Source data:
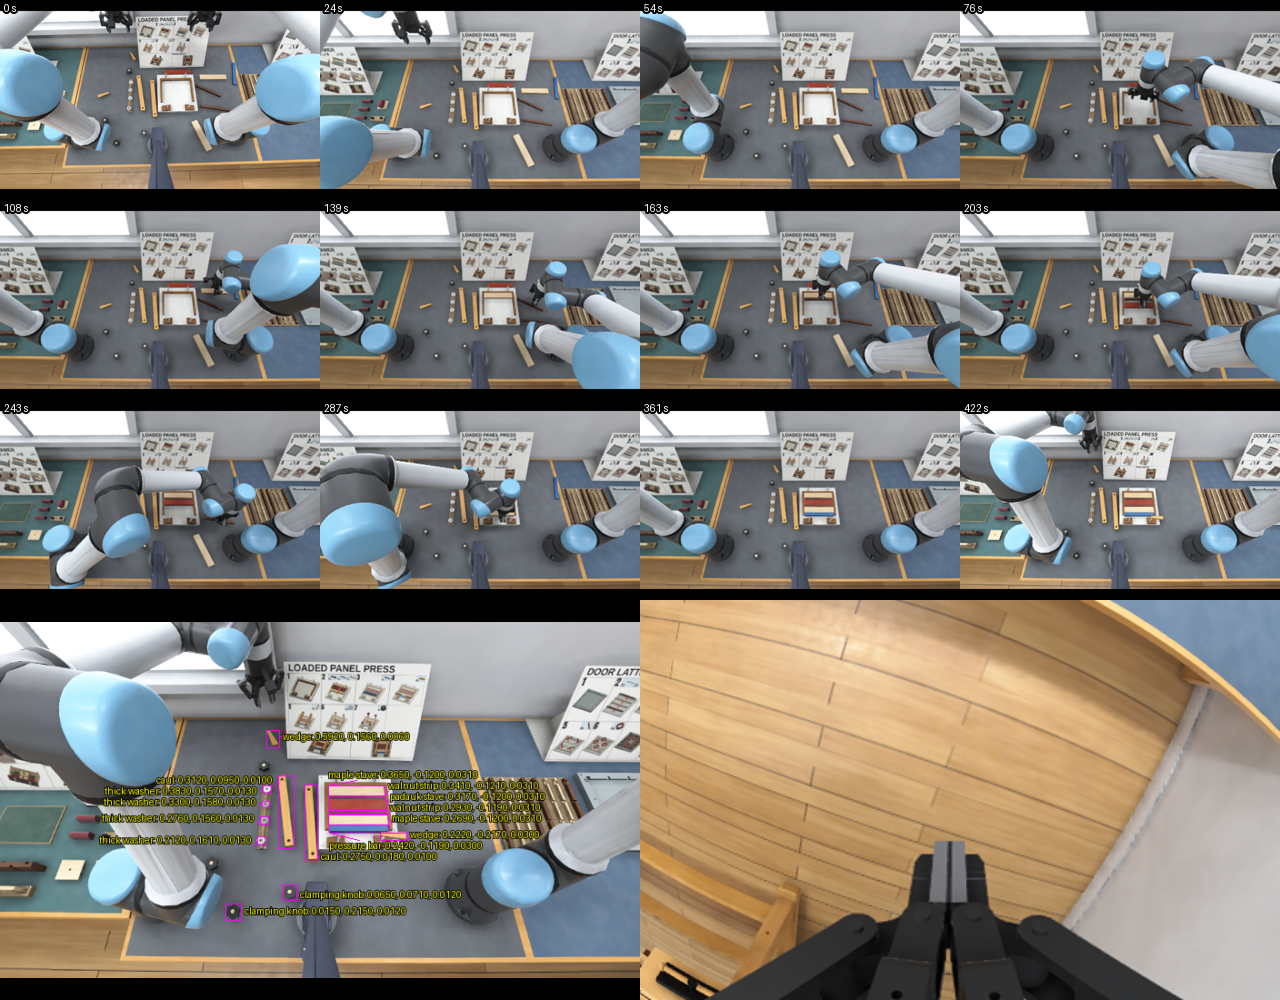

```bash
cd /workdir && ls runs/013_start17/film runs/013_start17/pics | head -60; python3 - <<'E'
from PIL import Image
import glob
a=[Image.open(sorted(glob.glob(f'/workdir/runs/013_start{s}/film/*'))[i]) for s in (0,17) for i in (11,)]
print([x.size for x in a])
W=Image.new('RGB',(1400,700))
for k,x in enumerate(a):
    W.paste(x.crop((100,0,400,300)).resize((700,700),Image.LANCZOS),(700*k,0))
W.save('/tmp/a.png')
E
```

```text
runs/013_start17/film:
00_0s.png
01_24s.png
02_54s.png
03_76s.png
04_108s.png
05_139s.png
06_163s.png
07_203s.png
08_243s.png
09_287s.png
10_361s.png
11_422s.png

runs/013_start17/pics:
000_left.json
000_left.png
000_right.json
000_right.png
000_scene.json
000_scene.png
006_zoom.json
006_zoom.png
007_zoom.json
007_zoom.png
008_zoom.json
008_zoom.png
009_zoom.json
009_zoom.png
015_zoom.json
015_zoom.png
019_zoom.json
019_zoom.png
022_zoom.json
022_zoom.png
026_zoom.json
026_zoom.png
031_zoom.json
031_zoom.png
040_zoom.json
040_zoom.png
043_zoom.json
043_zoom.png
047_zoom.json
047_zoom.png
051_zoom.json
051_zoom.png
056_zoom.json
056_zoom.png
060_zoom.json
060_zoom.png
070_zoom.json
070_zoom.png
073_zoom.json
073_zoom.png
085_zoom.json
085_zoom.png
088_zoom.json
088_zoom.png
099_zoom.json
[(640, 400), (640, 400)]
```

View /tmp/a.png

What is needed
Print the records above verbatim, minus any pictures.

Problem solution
```bash
cd /workdir && ls runs/013_start17/film runs/013_start17/pics | head -60; python3 - <<'E'
from PIL import Image
import glob
a=[Image.open(sorted(glob.glob(f'/workdir/runs/013_start{s}/film/*'))[i]) for s in (0,17) for i in (11,)]
print([x.size for x in a])
W=Image.new('RGB',(1400,700))
for k,x in enumerate(a):
    W.paste(x.crop((100,0,400,300)).resize((700,700),Image.LANCZOS),(700*k,0))
W.save('/tmp/a.png')
E
```

```text
runs/013_start17/film:
00_0s.png
01_24s.png
02_54s.png
03_76s.png
04_108s.png
05_139s.png
06_163s.png
07_203s.png
08_243s.png
09_287s.png
10_361s.png
11_422s.png

runs/013_start17/pics:
000_left.json
000_left.png
000_right.json
000_right.png
000_scene.json
000_scene.png
006_zoom.json
006_zoom.png
007_zoom.json
007_zoom.png
008_zoom.json
008_zoom.png
009_zoom.json
009_zoom.png
015_zoom.json
015_zoom.png
019_zoom.json
019_zoom.png
022_zoom.json
022_zoom.png
026_zoom.json
026_zoom.png
031_zoom.json
031_zoom.png
040_zoom.json
040_zoom.png
043_zoom.json
043_zoom.png
047_zoom.json
047_zoom.png
051_zoom.json
051_zoom.png
056_zoom.json
056_zoom.png
060_zoom.json
060_zoom.png
070_zoom.json
070_zoom.png
073_zoom.json
073_zoom.png
085_zoom.json
085_zoom.png
088_zoom.json
088_zoom.png
099_zoom.json
[(640, 400), (640, 400)]
```

View /tmp/a.png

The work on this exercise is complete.